On which Ekeland comments:

"There is no awareness in nature says Clerselier. Attributing to nature any sense of purpose, suggesting for instance that it is trying to minimize some transition time, is not a scientific explanation. . . . Nature acts ‘without forethought, without choice.' It does not look ahead and it is never faced with choices."

Fermat rebutted with what has become a standard rhetorical ploy--say in quantum theory: Forget deeper meaning; what we've put forward agrees with experiment to seven decimal places. Newton (1643–1727) gave us his laws of motion and showed how they implied what Kepler had found.

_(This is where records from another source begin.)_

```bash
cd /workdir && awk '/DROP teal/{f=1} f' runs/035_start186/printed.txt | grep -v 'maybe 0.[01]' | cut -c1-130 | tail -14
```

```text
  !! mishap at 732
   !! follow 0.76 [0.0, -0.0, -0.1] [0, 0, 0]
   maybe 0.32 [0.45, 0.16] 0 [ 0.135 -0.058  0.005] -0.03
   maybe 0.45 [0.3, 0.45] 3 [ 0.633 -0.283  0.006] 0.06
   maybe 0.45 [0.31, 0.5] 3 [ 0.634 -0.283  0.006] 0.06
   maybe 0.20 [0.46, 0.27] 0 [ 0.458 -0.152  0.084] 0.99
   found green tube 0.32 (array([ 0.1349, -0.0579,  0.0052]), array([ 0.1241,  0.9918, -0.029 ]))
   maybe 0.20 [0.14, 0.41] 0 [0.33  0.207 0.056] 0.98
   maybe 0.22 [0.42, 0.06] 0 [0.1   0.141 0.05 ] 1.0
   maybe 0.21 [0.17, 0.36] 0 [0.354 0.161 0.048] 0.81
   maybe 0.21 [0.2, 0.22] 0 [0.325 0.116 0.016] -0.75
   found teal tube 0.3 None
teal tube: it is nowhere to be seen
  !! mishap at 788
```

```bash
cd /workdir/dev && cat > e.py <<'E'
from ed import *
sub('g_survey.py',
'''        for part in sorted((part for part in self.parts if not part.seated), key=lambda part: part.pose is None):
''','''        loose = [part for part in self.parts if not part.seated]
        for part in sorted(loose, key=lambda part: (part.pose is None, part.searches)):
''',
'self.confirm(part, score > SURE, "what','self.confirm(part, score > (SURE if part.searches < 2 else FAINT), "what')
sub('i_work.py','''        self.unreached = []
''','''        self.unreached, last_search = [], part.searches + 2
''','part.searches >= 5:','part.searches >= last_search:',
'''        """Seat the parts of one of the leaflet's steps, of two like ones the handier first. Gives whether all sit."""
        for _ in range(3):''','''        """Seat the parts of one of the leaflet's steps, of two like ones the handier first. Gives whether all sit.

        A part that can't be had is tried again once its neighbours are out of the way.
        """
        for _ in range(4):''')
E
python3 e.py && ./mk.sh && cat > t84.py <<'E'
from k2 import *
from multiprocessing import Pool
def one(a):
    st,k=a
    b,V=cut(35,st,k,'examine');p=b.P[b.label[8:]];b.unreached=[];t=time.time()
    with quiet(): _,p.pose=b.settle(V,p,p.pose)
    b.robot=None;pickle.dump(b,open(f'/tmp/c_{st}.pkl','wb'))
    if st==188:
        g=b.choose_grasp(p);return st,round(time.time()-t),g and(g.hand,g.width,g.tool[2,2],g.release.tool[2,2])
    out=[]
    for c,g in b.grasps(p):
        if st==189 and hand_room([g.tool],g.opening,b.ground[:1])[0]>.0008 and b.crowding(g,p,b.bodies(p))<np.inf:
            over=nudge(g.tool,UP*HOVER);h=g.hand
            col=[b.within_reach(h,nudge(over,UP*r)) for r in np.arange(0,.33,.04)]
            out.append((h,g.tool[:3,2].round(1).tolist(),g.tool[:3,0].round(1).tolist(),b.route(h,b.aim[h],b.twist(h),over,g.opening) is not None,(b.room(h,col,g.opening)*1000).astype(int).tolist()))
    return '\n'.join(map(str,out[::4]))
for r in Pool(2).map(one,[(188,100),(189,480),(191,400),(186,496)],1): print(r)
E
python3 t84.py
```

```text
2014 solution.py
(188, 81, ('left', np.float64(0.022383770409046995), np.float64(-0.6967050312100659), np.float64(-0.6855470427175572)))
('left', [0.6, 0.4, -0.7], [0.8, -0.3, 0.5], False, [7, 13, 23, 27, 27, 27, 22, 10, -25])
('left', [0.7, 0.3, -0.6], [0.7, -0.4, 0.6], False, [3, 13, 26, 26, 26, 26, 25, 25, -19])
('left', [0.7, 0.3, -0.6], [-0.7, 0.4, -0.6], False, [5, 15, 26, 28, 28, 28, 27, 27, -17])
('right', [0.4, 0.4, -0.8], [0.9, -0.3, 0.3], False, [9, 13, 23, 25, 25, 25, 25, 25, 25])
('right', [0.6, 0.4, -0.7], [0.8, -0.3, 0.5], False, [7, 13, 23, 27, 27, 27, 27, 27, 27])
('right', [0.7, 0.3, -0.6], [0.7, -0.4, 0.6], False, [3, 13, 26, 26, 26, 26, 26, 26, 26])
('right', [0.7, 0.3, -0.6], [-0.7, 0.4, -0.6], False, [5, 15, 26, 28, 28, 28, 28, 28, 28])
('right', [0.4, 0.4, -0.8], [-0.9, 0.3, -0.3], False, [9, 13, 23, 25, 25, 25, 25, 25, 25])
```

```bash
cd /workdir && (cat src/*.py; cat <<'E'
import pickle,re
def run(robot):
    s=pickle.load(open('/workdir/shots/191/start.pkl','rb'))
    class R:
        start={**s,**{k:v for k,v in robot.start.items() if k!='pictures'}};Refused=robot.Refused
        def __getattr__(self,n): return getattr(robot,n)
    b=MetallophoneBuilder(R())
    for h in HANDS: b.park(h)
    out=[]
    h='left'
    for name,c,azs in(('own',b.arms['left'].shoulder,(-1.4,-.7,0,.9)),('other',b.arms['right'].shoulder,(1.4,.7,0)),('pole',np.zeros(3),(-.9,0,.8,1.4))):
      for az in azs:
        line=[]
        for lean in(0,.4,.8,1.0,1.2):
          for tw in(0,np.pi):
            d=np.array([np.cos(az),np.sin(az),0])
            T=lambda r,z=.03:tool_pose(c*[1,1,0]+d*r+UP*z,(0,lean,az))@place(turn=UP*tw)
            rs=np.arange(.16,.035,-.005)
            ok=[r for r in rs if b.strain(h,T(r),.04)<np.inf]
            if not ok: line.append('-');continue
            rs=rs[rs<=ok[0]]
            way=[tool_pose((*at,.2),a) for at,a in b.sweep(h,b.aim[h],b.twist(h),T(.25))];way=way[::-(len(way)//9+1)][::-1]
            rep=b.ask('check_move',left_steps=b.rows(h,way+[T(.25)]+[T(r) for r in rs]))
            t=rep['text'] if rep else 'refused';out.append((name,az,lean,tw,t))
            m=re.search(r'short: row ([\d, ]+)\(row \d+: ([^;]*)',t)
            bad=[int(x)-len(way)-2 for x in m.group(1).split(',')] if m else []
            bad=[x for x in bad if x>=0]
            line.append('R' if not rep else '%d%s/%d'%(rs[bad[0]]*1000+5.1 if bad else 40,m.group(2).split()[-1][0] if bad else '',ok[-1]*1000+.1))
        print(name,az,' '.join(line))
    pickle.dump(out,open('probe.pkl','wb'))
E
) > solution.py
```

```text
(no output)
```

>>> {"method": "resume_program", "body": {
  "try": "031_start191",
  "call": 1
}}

Mathematical science is strongly motivated by the desire to condense, to find simple, universal principles that govern everything, and asserts, as an article of faith, that such a reduction can be found. Pierre-Louis Moreau de Maupertuis (1698–1759), an under-rated or at least under-reported polymath, stepped onto the stage and derived from Newton's equations the principle of "least action"---"action" meaning not steps taken by governments or individuals, but rather the line integral over a trajectory of the momentum (i.e., the product of mass and velocity). Maupertuis then went on to assert as a moral principle that, in running the universe, God saves on "action" to the extent possible. This leads without too much mind bending to the assertion that "this is the best of all possible worlds," an assertion of "intelligent design." Maupertuis' statement is so beautifully expressed, so sweeping in its generality, that it is worth noting here:

"The laws of movement thus deduced [from the principle of least action], being found to be precisely the same as those observed in nature, we can admire the application of it to all phenomena, in the movement of animals, in the vegetation of plants, in the revolution of the heavenly bodies: and the spectacle of the universe becomes so much the grander, so much the more beautiful, so much more worthy of its Author. . . . These laws, so beautiful and so simple, are perhaps the only ones which the Creator and Organizer of things has established in matter in order to effect all the phenomena of the visible world."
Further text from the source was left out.